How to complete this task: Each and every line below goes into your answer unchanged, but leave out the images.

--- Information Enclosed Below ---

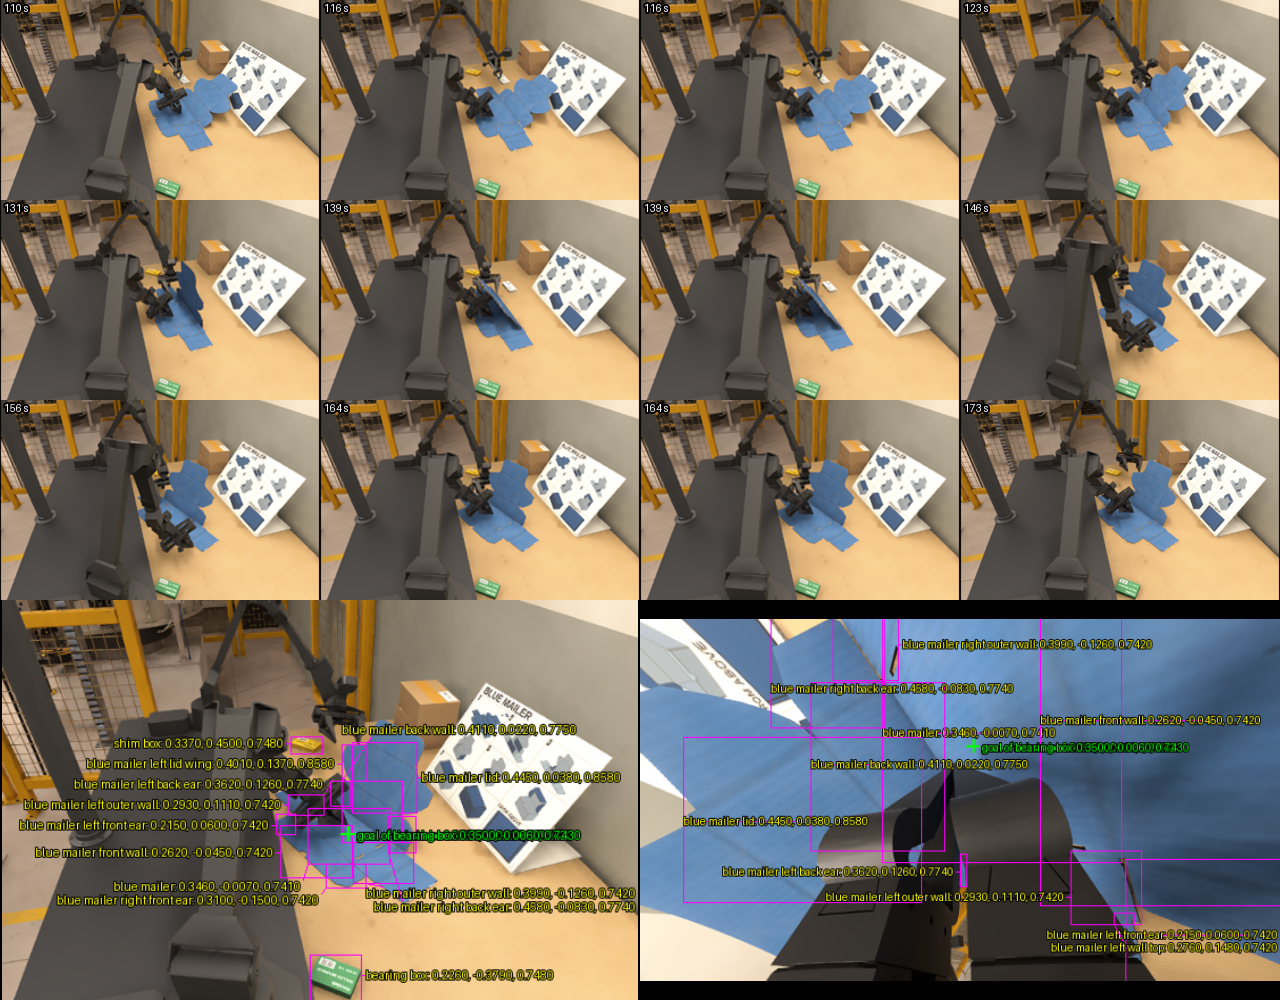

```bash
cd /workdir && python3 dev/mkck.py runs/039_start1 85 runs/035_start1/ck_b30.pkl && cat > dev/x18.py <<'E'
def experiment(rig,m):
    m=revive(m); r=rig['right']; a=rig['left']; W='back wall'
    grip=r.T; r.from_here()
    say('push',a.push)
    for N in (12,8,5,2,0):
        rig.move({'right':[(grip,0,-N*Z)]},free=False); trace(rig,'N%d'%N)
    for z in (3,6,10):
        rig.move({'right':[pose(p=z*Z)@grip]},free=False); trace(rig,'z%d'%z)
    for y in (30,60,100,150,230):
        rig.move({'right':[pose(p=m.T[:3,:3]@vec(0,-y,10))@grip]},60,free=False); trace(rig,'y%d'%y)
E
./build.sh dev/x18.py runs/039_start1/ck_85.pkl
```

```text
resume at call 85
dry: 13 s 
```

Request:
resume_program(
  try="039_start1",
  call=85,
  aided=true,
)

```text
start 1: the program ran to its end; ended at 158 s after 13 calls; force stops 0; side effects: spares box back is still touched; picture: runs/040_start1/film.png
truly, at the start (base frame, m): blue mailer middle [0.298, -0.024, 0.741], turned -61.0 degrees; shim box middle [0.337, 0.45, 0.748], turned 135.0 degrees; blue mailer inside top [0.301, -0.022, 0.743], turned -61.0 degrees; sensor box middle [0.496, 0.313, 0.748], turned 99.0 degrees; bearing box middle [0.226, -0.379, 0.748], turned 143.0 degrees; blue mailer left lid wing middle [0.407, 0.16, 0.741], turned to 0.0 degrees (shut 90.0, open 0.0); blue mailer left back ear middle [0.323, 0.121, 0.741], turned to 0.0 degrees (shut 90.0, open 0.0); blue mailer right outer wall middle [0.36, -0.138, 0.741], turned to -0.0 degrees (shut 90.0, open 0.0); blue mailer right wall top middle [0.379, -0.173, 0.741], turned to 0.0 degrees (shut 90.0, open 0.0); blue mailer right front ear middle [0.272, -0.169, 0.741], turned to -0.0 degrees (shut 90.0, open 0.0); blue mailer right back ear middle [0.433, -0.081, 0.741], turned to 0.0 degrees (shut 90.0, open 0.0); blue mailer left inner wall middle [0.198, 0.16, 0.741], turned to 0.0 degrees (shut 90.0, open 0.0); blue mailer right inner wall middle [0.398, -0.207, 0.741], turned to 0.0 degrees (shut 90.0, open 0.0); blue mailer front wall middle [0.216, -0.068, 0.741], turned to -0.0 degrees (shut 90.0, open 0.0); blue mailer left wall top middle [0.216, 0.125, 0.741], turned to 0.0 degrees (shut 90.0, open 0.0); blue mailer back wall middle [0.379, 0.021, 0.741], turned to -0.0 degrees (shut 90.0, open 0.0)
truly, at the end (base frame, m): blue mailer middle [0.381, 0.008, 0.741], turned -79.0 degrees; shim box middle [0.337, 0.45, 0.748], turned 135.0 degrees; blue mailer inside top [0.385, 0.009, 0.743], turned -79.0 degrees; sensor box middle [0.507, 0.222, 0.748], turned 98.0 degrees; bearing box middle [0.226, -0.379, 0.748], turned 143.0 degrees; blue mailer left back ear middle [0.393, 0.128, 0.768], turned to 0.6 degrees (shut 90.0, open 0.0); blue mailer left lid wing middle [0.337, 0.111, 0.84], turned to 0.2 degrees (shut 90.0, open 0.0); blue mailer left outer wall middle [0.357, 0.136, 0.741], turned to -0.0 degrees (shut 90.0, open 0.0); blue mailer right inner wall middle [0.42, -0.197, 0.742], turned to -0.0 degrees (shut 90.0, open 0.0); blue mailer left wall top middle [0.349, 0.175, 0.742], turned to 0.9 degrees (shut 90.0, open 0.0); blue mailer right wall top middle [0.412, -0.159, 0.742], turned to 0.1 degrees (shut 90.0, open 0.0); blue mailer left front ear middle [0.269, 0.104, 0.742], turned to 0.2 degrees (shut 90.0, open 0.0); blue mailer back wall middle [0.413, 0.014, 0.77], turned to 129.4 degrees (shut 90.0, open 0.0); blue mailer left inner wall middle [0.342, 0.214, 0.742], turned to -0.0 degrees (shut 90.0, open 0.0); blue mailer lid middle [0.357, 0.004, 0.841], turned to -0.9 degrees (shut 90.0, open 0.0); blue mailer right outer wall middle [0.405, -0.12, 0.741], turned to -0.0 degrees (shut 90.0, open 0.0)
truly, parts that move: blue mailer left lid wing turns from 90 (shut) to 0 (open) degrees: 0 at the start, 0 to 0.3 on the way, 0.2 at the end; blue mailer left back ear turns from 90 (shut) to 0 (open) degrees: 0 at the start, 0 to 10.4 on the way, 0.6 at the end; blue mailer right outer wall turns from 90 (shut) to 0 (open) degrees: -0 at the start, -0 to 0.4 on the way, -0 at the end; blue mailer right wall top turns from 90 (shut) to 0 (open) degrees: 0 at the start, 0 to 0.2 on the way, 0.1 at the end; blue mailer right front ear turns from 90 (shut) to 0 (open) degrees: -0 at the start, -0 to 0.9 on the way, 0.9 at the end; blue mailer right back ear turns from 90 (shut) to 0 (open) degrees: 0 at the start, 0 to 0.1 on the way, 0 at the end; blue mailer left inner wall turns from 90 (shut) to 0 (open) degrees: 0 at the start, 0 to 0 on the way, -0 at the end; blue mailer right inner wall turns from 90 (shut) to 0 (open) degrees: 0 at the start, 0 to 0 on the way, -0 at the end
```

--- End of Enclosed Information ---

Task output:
```bash
cd /workdir && python3 dev/mkck.py runs/039_start1 85 runs/035_start1/ck_b30.pkl && cat > dev/x18.py <<'E'
def experiment(rig,m):
    m=revive(m); r=rig['right']; a=rig['left']; W='back wall'
    grip=r.T; r.from_here()
    say('push',a.push)
    for N in (12,8,5,2,0):
        rig.move({'right':[(grip,0,-N*Z)]},free=False); trace(rig,'N%d'%N)
    for z in (3,6,10):
        rig.move({'right':[pose(p=z*Z)@grip]},free=False); trace(rig,'z%d'%z)
    for y in (30,60,100,150,230):
        rig.move({'right':[pose(p=m.T[:3,:3]@vec(0,-y,10))@grip]},60,free=False); trace(rig,'y%d'%y)
E
./build.sh dev/x18.py runs/039_start1/ck_85.pkl
```

```text
resume at call 85
dry: 13 s 
```

Request:
resume_program(
  try="039_start1",
  call=85,
  aided=true,
)

```text
start 1: the program ran to its end; ended at 158 s after 13 calls; force stops 0; side effects: spares box back is still touched; picture: runs/040_start1/film.png
truly, at the start (base frame, m): blue mailer middle [0.298, -0.024, 0.741], turned -61.0 degrees; shim box middle [0.337, 0.45, 0.748], turned 135.0 degrees; blue mailer inside top [0.301, -0.022, 0.743], turned -61.0 degrees; sensor box middle [0.496, 0.313, 0.748], turned 99.0 degrees; bearing box middle [0.226, -0.379, 0.748], turned 143.0 degrees; blue mailer left lid wing middle [0.407, 0.16, 0.741], turned to 0.0 degrees (shut 90.0, open 0.0); blue mailer left back ear middle [0.323, 0.121, 0.741], turned to 0.0 degrees (shut 90.0, open 0.0); blue mailer right outer wall middle [0.36, -0.138, 0.741], turned to -0.0 degrees (shut 90.0, open 0.0); blue mailer right wall top middle [0.379, -0.173, 0.741], turned to 0.0 degrees (shut 90.0, open 0.0); blue mailer right front ear middle [0.272, -0.169, 0.741], turned to -0.0 degrees (shut 90.0, open 0.0); blue mailer right back ear middle [0.433, -0.081, 0.741], turned to 0.0 degrees (shut 90.0, open 0.0); blue mailer left inner wall middle [0.198, 0.16, 0.741], turned to 0.0 degrees (shut 90.0, open 0.0); blue mailer right inner wall middle [0.398, -0.207, 0.741], turned to 0.0 degrees (shut 90.0, open 0.0); blue mailer front wall middle [0.216, -0.068, 0.741], turned to -0.0 degrees (shut 90.0, open 0.0); blue mailer left wall top middle [0.216, 0.125, 0.741], turned to 0.0 degrees (shut 90.0, open 0.0); blue mailer back wall middle [0.379, 0.021, 0.741], turned to -0.0 degrees (shut 90.0, open 0.0)
truly, at the end (base frame, m): blue mailer middle [0.381, 0.008, 0.741], turned -79.0 degrees; shim box middle [0.337, 0.45, 0.748], turned 135.0 degrees; blue mailer inside top [0.385, 0.009, 0.743], turned -79.0 degrees; sensor box middle [0.507, 0.222, 0.748], turned 98.0 degrees; bearing box middle [0.226, -0.379, 0.748], turned 143.0 degrees; blue mailer left back ear middle [0.393, 0.128, 0.768], turned to 0.6 degrees (shut 90.0, open 0.0); blue mailer left lid wing middle [0.337, 0.111, 0.84], turned to 0.2 degrees (shut 90.0, open 0.0); blue mailer left outer wall middle [0.357, 0.136, 0.741], turned to -0.0 degrees (shut 90.0, open 0.0); blue mailer right inner wall middle [0.42, -0.197, 0.742], turned to -0.0 degrees (shut 90.0, open 0.0); blue mailer left wall top middle [0.349, 0.175, 0.742], turned to 0.9 degrees (shut 90.0, open 0.0); blue mailer right wall top middle [0.412, -0.159, 0.742], turned to 0.1 degrees (shut 90.0, open 0.0); blue mailer left front ear middle [0.269, 0.104, 0.742], turned to 0.2 degrees (shut 90.0, open 0.0); blue mailer back wall middle [0.413, 0.014, 0.77], turned to 129.4 degrees (shut 90.0, open 0.0); blue mailer left inner wall middle [0.342, 0.214, 0.742], turned to -0.0 degrees (shut 90.0, open 0.0); blue mailer lid middle [0.357, 0.004, 0.841], turned to -0.9 degrees (shut 90.0, open 0.0); blue mailer right outer wall middle [0.405, -0.12, 0.741], turned to -0.0 degrees (shut 90.0, open 0.0)
truly, parts that move: blue mailer left lid wing turns from 90 (shut) to 0 (open) degrees: 0 at the start, 0 to 0.3 on the way, 0.2 at the end; blue mailer left back ear turns from 90 (shut) to 0 (open) degrees: 0 at the start, 0 to 10.4 on the way, 0.6 at the end; blue mailer right outer wall turns from 90 (shut) to 0 (open) degrees: -0 at the start, -0 to 0.4 on the way, -0 at the end; blue mailer right wall top turns from 90 (shut) to 0 (open) degrees: 0 at the start, 0 to 0.2 on the way, 0.1 at the end; blue mailer right front ear turns from 90 (shut) to 0 (open) degrees: -0 at the start, -0 to 0.9 on the way, 0.9 at the end; blue mailer right back ear turns from 90 (shut) to 0 (open) degrees: 0 at the start, 0 to 0.1 on the way, 0 at the end; blue mailer left inner wall turns from 90 (shut) to 0 (open) degrees: 0 at the start, 0 to 0 on the way, -0 at the end; blue mailer right inner wall turns from 90 (shut) to 0 (open) degrees: 0 at the start, 0 to 0 on the way, -0 at the end
```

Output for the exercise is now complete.